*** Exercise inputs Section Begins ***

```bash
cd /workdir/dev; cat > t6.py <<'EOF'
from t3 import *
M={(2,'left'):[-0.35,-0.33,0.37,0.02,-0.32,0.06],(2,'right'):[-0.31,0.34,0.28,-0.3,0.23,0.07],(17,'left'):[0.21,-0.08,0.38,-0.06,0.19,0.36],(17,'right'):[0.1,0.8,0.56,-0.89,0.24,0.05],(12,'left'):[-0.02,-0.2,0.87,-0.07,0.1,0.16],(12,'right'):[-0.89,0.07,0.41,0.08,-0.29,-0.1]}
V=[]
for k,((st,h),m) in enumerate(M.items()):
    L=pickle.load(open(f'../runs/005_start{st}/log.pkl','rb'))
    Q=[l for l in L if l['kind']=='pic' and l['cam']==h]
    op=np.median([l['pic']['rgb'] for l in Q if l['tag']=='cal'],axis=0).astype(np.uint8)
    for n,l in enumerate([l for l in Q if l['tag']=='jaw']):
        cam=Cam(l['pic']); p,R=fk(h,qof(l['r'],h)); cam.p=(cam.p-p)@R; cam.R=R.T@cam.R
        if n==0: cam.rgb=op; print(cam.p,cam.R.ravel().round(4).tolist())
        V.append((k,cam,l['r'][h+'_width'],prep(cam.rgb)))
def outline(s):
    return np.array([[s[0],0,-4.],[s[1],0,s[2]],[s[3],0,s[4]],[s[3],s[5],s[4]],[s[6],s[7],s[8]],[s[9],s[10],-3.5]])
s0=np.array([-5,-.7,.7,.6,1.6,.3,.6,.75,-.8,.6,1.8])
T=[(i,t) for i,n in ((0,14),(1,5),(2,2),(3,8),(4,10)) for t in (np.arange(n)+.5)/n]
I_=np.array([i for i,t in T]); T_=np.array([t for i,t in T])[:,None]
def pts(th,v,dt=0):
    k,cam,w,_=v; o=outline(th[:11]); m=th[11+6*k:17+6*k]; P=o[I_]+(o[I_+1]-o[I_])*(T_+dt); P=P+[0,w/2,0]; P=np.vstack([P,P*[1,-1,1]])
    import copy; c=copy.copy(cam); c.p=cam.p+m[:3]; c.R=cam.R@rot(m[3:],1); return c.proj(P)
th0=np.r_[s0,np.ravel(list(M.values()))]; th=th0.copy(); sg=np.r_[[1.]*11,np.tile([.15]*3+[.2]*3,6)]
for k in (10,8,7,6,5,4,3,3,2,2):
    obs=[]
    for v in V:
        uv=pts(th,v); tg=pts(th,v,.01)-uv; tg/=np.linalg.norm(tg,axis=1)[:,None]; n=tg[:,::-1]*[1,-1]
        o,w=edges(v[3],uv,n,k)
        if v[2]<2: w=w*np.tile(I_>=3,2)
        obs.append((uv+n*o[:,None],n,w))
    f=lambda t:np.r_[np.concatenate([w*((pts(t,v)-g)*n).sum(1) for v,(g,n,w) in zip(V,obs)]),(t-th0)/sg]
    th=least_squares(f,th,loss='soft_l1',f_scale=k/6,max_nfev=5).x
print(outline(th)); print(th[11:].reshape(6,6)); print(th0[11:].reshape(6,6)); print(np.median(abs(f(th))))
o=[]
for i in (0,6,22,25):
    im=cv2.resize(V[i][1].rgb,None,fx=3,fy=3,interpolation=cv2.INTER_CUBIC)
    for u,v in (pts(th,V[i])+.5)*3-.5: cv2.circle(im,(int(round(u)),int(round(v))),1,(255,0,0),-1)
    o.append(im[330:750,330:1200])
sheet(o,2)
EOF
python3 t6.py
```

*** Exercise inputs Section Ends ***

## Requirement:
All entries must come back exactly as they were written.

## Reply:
```bash
cd /workdir/dev; cat > t6.py <<'EOF'
from t3 import *
M={(2,'left'):[-0.35,-0.33,0.37,0.02,-0.32,0.06],(2,'right'):[-0.31,0.34,0.28,-0.3,0.23,0.07],(17,'left'):[0.21,-0.08,0.38,-0.06,0.19,0.36],(17,'right'):[0.1,0.8,0.56,-0.89,0.24,0.05],(12,'left'):[-0.02,-0.2,0.87,-0.07,0.1,0.16],(12,'right'):[-0.89,0.07,0.41,0.08,-0.29,-0.1]}
V=[]
for k,((st,h),m) in enumerate(M.items()):
    L=pickle.load(open(f'../runs/005_start{st}/log.pkl','rb'))
    Q=[l for l in L if l['kind']=='pic' and l['cam']==h]
    op=np.median([l['pic']['rgb'] for l in Q if l['tag']=='cal'],axis=0).astype(np.uint8)
    for n,l in enumerate([l for l in Q if l['tag']=='jaw']):
        cam=Cam(l['pic']); p,R=fk(h,qof(l['r'],h)); cam.p=(cam.p-p)@R; cam.R=R.T@cam.R
        if n==0: cam.rgb=op; print(cam.p,cam.R.ravel().round(4).tolist())
        V.append((k,cam,l['r'][h+'_width'],prep(cam.rgb)))
def outline(s):
    return np.array([[s[0],0,-4.],[s[1],0,s[2]],[s[3],0,s[4]],[s[3],s[5],s[4]],[s[6],s[7],s[8]],[s[9],s[10],-3.5]])
s0=np.array([-5,-.7,.7,.6,1.6,.3,.6,.75,-.8,.6,1.8])
T=[(i,t) for i,n in ((0,14),(1,5),(2,2),(3,8),(4,10)) for t in (np.arange(n)+.5)/n]
I_=np.array([i for i,t in T]); T_=np.array([t for i,t in T])[:,None]
def pts(th,v,dt=0):
    k,cam,w,_=v; o=outline(th[:11]); m=th[11+6*k:17+6*k]; P=o[I_]+(o[I_+1]-o[I_])*(T_+dt); P=P+[0,w/2,0]; P=np.vstack([P,P*[1,-1,1]])
    import copy; c=copy.copy(cam); c.p=cam.p+m[:3]; c.R=cam.R@rot(m[3:],1); return c.proj(P)
th0=np.r_[s0,np.ravel(list(M.values()))]; th=th0.copy(); sg=np.r_[[1.]*11,np.tile([.15]*3+[.2]*3,6)]
for k in (10,8,7,6,5,4,3,3,2,2):
    obs=[]
    for v in V:
        uv=pts(th,v); tg=pts(th,v,.01)-uv; tg/=np.linalg.norm(tg,axis=1)[:,None]; n=tg[:,::-1]*[1,-1]
        o,w=edges(v[3],uv,n,k)
        if v[2]<2: w=w*np.tile(I_>=3,2)
        obs.append((uv+n*o[:,None],n,w))
    f=lambda t:np.r_[np.concatenate([w*((pts(t,v)-g)*n).sum(1) for v,(g,n,w) in zip(V,obs)]),(t-th0)/sg]
    th=least_squares(f,th,loss='soft_l1',f_scale=k/6,max_nfev=5).x
print(outline(th)); print(th[11:].reshape(6,6)); print(th0[11:].reshape(6,6)); print(np.median(abs(f(th))))
o=[]
for i in (0,6,22,25):
    im=cv2.resize(V[i][1].rgb,None,fx=3,fy=3,interpolation=cv2.INTER_CUBIC)
    for u,v in (pts(th,V[i])+.5)*3-.5: cv2.circle(im,(int(round(u)),int(round(v))),1,(255,0,0),-1)
    o.append(im[330:750,330:1200])
sheet(o,2)
EOF
python3 t6.py
```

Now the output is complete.